Long after the getting has ceased to be good

Today is my last day at work, at the job I have held for a little over 16 years. I have been telling people that it’s time for me to move on, find a new path, follow my muse, blah blah. But to be honest, the real reason I am leaving is that I’m scared for my safety. Where there were once funny faces on Post-Its and mysterious creatures made of fruit abandoned in the break room and messages on the garbage cans inspired by Magritte, now there is only violence and mayhem. To wit:

courteous

There is a theory that these signs inspired so much rage because our company has been employing a huge number of temps who are not considered fully “employees,” but this is just a theory. Sometimes people just hate being told to wash their own dishes. And then there are more lunchroom hijinks (please click on all photos for larger versions; it is well worth it):

yourshame

I am supposing he preferred his lunch meat to the free Chinese food, which is perfectly understandable. It should be noted that this email was sent to all US offices as well as the head office in Berlin.

Here is a goodbye note when the author of the above email had finally had enough:

saltmines

Now, I think this would have made sense if it had been sent to the head office in Berlin, as the photo appears to depict some Pennsylvania Dutch versions of Krampus and maybe the head office would have looked at the photo and wondered, “Have we been so naughty as to deserve switches to our bottoms this year?” and been frightened. However, this goodbye note was photocopied and deposited in physical form on certain employees’ desks solely in the LA office, so we recipients were merely frightened in a vague way without understanding the Krampus tie-in. Krampus isn’t really big in LA yet.

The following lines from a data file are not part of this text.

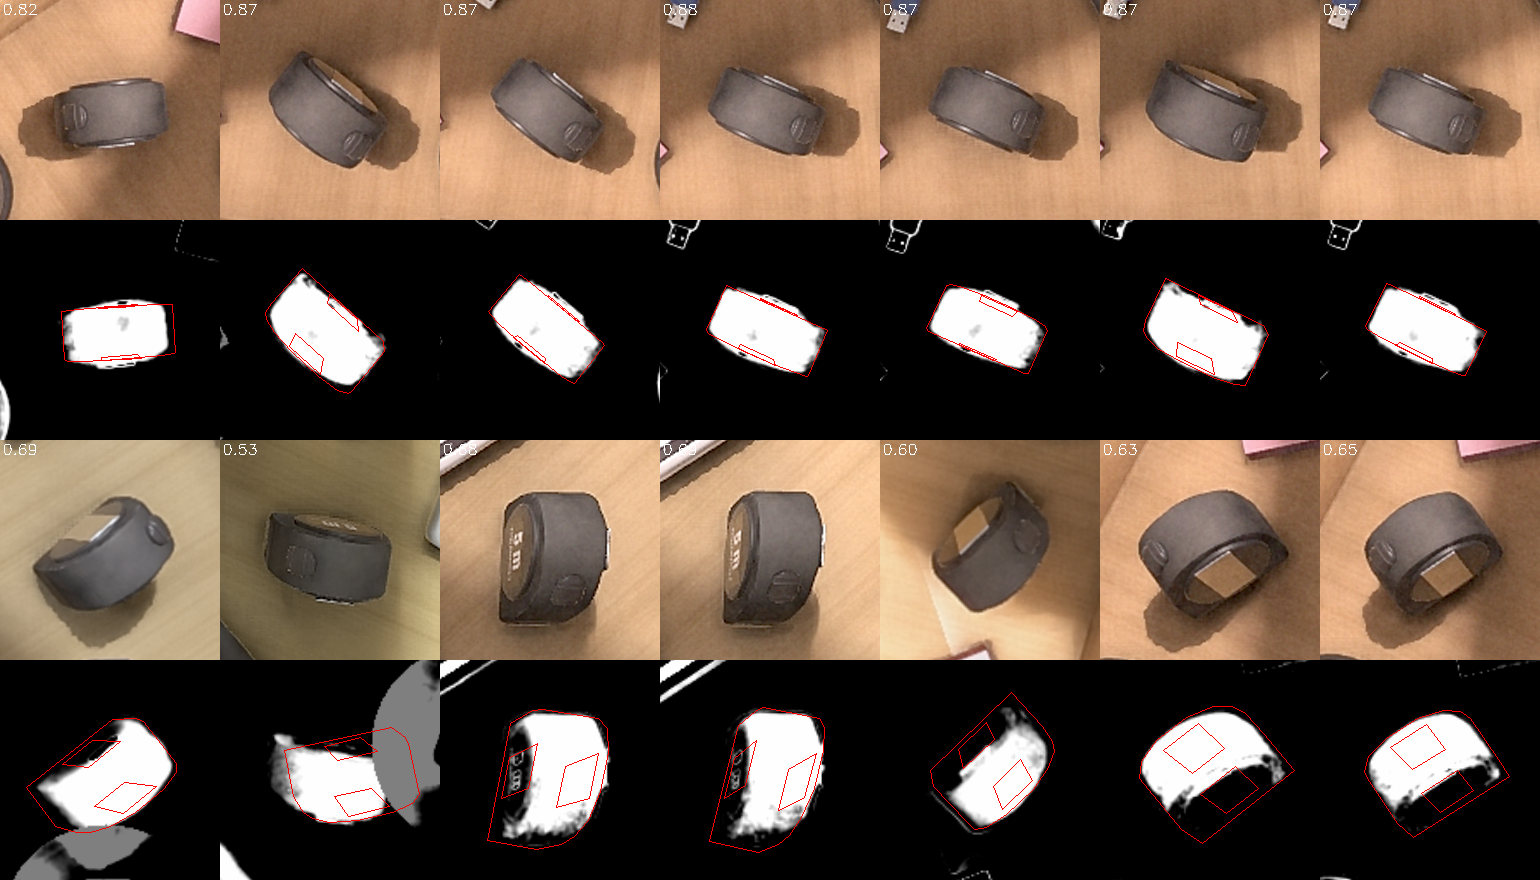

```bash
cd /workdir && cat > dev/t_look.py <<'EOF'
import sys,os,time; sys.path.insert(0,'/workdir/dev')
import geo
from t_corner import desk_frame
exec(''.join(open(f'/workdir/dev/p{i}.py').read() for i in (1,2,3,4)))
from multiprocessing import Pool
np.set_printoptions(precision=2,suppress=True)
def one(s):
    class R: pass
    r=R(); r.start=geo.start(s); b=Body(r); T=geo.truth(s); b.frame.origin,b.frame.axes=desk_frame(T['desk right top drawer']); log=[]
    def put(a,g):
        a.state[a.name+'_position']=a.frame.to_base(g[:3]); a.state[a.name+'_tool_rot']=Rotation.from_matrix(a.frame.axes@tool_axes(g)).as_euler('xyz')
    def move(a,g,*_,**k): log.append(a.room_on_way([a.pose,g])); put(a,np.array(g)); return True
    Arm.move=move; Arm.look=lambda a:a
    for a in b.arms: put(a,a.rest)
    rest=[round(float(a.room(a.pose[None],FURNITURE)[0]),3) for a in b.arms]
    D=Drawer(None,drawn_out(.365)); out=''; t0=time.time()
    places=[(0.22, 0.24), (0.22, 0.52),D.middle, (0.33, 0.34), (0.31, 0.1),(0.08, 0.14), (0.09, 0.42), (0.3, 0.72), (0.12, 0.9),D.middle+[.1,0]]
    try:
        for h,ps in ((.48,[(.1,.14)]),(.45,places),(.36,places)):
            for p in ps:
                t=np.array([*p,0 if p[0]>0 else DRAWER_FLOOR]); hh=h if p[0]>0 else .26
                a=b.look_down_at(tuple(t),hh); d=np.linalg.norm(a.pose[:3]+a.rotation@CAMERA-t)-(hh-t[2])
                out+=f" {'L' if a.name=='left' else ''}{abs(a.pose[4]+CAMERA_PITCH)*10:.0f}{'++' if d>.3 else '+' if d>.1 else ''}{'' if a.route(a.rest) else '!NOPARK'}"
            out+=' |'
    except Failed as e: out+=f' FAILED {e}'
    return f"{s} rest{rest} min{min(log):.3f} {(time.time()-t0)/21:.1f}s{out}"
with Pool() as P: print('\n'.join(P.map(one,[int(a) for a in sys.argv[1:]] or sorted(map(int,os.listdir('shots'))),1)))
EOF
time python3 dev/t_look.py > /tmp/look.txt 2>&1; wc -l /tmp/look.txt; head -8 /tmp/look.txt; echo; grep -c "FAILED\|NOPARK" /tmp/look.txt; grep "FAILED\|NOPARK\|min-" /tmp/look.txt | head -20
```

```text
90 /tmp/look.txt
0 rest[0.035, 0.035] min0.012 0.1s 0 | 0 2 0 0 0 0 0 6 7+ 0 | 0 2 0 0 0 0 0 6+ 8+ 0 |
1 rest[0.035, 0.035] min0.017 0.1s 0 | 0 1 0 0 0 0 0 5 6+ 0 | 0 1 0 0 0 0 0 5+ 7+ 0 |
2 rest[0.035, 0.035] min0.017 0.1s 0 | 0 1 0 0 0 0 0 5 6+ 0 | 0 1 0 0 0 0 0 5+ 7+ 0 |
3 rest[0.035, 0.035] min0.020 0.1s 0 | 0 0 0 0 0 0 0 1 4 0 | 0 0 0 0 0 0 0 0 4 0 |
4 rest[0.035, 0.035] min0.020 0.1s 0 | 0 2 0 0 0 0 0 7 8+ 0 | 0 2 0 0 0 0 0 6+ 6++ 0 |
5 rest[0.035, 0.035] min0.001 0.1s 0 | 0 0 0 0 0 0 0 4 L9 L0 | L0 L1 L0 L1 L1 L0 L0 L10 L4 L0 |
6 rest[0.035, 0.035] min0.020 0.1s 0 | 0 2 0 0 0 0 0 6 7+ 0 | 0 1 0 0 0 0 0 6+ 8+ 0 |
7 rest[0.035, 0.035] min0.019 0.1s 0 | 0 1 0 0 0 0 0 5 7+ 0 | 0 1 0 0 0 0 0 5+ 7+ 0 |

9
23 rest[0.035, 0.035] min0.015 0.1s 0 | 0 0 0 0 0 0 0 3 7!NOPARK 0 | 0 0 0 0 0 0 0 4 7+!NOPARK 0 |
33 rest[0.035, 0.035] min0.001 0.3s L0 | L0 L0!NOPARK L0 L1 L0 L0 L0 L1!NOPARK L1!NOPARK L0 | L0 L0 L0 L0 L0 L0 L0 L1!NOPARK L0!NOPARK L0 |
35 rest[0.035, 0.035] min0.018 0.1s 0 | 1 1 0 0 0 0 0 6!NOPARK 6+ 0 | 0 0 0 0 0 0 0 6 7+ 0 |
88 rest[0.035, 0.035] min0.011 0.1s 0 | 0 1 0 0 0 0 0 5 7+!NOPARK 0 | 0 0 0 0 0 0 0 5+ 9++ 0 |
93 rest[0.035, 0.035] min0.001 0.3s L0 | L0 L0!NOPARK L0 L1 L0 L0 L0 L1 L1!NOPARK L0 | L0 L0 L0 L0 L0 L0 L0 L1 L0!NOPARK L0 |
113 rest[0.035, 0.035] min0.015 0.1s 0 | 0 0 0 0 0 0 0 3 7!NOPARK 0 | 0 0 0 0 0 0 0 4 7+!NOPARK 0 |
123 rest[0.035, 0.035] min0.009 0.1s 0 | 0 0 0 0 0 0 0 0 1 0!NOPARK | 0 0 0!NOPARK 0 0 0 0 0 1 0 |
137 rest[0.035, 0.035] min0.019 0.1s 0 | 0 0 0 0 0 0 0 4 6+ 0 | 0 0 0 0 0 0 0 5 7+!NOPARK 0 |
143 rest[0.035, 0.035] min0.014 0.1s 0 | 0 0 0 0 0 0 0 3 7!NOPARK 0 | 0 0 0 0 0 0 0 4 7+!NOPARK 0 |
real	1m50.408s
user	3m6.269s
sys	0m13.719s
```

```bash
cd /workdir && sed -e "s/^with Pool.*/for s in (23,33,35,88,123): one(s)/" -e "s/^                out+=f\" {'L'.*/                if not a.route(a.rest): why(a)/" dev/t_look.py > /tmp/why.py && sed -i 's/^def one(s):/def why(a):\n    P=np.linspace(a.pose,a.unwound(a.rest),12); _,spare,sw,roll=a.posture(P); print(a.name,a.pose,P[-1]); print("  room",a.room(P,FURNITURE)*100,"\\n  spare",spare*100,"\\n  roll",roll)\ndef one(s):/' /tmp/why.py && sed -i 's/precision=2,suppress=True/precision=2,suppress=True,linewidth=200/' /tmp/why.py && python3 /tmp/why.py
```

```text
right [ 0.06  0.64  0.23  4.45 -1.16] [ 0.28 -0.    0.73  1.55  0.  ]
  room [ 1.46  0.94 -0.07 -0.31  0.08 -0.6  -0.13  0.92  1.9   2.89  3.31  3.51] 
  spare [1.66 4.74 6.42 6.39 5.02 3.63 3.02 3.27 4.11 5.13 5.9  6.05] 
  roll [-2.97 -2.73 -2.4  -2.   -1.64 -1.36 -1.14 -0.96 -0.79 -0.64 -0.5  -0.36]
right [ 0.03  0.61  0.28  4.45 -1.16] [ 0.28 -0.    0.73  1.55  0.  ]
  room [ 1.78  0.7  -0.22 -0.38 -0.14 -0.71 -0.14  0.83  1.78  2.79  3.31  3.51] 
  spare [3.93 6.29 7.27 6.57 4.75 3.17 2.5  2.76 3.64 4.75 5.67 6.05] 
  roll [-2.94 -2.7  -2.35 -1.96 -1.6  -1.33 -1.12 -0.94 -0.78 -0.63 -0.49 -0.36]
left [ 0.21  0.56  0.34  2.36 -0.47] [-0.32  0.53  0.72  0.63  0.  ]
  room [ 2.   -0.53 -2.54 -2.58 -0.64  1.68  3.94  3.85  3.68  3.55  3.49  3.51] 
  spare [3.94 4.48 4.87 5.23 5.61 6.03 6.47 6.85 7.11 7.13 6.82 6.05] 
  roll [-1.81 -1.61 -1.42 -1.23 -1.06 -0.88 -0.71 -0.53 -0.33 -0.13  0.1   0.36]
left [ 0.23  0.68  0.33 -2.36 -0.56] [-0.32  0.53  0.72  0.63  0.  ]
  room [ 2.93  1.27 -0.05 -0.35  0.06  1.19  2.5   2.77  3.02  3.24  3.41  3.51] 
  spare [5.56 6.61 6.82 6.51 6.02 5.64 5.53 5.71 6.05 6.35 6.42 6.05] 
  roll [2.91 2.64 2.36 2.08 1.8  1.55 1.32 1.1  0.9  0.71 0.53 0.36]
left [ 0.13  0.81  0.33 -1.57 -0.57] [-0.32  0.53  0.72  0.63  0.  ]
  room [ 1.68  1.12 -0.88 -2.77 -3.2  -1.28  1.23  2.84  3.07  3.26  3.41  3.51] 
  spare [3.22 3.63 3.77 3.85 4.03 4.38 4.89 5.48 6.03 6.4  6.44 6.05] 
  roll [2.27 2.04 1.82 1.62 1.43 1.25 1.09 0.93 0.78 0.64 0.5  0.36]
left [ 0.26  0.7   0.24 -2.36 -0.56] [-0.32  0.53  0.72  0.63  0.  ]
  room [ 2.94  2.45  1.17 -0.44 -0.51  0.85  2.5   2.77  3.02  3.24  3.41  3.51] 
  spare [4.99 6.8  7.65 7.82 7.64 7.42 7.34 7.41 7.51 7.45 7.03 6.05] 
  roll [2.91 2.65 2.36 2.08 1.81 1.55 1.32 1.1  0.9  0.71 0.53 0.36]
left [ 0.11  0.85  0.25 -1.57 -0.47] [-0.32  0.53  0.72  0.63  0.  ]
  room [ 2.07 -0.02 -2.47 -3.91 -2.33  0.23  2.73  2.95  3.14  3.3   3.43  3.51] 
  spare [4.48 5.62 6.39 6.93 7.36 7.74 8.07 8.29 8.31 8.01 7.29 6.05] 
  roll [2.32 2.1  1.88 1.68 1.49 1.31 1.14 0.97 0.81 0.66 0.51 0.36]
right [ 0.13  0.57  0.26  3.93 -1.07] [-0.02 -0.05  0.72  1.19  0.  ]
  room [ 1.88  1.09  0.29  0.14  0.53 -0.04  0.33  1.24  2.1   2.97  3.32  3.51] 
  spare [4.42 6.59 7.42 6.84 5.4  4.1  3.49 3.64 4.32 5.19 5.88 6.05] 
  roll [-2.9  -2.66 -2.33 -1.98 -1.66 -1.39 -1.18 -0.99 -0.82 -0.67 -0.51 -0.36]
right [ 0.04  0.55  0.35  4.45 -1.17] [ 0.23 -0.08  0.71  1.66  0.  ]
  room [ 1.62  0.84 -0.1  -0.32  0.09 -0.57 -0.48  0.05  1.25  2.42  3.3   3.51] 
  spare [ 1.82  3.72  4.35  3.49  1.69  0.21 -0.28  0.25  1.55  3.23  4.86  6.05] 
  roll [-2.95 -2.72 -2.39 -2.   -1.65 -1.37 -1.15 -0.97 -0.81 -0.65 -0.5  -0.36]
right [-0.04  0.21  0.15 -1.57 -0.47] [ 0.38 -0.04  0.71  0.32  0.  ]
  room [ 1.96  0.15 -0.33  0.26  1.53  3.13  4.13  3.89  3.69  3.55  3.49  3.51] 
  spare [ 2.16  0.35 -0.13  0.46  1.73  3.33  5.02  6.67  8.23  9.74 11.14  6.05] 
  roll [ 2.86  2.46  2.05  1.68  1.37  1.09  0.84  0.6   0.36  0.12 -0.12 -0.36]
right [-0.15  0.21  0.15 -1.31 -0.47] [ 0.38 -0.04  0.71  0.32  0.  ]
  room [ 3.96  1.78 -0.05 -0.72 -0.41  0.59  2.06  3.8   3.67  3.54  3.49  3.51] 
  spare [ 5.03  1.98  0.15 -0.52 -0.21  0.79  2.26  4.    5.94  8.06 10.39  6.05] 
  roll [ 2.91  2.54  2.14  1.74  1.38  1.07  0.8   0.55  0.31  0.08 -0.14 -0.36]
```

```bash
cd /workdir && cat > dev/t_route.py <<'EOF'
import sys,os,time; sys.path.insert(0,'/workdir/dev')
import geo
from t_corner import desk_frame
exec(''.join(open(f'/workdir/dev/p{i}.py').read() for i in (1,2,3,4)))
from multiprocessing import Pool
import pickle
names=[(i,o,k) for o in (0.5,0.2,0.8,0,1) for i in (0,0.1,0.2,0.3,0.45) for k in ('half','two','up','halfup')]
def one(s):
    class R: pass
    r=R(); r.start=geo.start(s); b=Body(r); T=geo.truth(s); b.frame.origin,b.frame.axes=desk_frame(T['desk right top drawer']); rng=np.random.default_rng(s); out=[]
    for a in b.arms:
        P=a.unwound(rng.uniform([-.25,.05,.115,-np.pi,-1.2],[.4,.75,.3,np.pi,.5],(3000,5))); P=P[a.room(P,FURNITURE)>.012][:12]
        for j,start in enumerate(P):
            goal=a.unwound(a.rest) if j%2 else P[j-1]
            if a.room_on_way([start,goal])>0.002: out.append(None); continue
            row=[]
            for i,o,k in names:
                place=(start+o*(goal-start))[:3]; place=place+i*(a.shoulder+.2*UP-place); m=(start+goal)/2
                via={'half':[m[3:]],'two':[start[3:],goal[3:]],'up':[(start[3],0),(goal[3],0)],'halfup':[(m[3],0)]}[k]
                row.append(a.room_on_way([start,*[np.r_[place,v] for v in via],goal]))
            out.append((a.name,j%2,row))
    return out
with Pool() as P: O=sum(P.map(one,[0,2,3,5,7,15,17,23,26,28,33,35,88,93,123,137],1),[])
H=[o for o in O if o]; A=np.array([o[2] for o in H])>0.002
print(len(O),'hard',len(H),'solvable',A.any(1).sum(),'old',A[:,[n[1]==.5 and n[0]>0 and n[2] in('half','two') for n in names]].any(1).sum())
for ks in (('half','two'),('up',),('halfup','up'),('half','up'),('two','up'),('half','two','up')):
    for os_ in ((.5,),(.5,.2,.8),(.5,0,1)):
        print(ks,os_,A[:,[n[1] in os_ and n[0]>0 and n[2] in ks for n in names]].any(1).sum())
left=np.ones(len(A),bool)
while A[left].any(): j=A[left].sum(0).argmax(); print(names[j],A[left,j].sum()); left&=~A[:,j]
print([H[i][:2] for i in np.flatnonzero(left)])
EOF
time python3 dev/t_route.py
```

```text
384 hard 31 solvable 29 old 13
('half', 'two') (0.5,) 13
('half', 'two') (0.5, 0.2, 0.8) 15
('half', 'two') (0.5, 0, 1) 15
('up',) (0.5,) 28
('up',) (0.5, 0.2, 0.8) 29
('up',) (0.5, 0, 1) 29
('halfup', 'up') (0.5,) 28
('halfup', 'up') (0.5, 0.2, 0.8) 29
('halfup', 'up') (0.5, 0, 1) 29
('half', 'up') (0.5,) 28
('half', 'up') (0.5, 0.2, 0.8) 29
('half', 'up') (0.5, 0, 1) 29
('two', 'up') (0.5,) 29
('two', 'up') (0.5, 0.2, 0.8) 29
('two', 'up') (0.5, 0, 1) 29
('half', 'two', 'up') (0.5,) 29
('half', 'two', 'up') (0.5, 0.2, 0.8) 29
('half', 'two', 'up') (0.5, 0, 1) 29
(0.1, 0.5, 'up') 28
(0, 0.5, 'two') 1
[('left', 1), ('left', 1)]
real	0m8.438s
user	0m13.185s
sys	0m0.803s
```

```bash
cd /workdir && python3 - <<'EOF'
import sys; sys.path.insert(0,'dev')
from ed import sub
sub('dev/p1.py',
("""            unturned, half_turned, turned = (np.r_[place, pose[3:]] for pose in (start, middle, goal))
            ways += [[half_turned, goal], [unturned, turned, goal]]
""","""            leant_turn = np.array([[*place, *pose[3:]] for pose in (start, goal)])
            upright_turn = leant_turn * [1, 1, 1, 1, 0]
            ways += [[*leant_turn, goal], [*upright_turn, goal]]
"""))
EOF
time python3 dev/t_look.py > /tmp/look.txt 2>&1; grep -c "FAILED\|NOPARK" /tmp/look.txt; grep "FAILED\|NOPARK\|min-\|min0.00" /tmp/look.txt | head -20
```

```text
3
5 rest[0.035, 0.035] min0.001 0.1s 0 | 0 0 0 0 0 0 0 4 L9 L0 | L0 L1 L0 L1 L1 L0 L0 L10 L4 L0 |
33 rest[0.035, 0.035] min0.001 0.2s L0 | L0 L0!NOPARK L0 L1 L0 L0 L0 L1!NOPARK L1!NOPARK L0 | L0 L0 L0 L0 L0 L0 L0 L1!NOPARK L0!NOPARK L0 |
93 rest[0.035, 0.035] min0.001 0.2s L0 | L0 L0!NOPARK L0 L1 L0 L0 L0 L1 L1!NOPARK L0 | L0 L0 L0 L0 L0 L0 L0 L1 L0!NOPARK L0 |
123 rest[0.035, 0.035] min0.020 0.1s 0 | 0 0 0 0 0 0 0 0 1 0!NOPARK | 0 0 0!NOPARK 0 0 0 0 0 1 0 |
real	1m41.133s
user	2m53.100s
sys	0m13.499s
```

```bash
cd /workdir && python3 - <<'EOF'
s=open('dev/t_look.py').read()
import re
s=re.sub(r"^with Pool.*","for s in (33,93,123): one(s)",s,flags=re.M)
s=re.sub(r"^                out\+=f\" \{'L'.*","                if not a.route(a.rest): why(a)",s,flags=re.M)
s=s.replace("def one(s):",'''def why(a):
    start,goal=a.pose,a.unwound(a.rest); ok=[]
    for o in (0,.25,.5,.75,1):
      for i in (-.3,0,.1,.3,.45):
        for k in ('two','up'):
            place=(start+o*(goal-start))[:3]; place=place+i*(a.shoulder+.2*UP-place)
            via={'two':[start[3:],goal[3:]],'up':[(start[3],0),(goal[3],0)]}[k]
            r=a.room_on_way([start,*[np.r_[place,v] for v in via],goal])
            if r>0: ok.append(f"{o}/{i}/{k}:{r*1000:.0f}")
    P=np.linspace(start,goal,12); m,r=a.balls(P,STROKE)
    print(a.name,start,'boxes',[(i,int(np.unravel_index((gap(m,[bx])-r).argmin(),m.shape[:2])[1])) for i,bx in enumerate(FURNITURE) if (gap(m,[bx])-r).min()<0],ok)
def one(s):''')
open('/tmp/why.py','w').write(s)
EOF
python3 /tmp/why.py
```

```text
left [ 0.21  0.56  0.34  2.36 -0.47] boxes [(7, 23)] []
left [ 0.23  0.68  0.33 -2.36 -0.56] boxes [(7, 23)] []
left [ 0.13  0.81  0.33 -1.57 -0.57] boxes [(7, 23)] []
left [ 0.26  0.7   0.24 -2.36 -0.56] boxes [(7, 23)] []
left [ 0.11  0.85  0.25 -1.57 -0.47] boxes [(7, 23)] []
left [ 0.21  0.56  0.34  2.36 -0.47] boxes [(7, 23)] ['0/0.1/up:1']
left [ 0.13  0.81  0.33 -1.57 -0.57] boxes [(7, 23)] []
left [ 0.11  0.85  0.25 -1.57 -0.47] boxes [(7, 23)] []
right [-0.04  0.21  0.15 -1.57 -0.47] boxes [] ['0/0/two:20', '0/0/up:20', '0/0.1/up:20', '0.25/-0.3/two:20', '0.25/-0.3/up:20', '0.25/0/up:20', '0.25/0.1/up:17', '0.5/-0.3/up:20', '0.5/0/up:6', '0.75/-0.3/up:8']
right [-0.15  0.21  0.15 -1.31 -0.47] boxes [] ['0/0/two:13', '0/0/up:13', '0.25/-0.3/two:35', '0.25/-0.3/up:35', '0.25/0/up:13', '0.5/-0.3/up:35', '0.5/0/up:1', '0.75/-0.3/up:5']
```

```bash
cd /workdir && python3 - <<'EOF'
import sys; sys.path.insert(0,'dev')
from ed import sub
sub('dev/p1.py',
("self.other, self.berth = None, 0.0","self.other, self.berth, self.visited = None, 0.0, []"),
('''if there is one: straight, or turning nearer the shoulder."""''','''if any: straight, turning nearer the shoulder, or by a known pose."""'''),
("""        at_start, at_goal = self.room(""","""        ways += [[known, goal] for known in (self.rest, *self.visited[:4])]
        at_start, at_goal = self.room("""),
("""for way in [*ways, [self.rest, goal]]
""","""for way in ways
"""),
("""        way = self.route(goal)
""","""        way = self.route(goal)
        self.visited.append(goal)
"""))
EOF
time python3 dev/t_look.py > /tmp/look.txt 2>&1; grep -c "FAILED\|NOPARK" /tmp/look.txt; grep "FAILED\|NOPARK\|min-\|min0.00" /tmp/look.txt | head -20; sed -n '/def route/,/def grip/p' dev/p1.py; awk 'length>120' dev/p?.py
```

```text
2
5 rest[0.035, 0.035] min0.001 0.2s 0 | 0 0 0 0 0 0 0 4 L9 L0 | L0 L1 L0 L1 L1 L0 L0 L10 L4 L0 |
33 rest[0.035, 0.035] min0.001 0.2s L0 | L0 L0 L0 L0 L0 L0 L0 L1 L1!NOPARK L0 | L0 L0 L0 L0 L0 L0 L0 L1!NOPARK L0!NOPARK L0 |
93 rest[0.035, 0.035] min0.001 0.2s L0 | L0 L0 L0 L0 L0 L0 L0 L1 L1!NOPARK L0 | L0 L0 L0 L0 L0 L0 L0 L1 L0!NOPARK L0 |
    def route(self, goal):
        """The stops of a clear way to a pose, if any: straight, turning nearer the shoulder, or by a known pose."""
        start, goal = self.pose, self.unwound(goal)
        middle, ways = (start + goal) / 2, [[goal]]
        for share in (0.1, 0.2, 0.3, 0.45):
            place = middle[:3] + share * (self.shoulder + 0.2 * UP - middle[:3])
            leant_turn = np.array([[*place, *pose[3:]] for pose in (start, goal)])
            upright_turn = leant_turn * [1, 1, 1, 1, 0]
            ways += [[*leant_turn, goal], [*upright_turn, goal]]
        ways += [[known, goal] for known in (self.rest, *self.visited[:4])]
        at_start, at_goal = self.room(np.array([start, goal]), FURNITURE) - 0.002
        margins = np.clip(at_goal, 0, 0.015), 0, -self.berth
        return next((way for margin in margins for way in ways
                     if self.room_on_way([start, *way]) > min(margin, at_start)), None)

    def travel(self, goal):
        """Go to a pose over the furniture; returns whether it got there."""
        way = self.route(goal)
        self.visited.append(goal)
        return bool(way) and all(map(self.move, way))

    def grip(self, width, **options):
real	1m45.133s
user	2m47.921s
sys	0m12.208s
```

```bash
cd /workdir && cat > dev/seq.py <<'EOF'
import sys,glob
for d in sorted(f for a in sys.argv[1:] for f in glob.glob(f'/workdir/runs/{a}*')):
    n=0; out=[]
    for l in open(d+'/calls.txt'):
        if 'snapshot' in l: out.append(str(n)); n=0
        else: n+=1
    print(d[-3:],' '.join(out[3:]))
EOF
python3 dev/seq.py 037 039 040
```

Oh, here is a Post-It that my perhaps-too-dedicated assistant affixed to some paperwork after trying to make some sense of something that would never make sense:

blam

That’s never the answer, kid. Especially not for something as dumb as that pile of paperwork. And then finally, here we come to the grandaddy of  something that would never make sense:

garyoverton

I suppose it’s neat to know that you can send an anonymous fax; I never knew that before. I just don’t know why I got this fax, and I don’t think I’ll ever know, and I think if I stick around in the hopes of finding out, something pretty bad might happen.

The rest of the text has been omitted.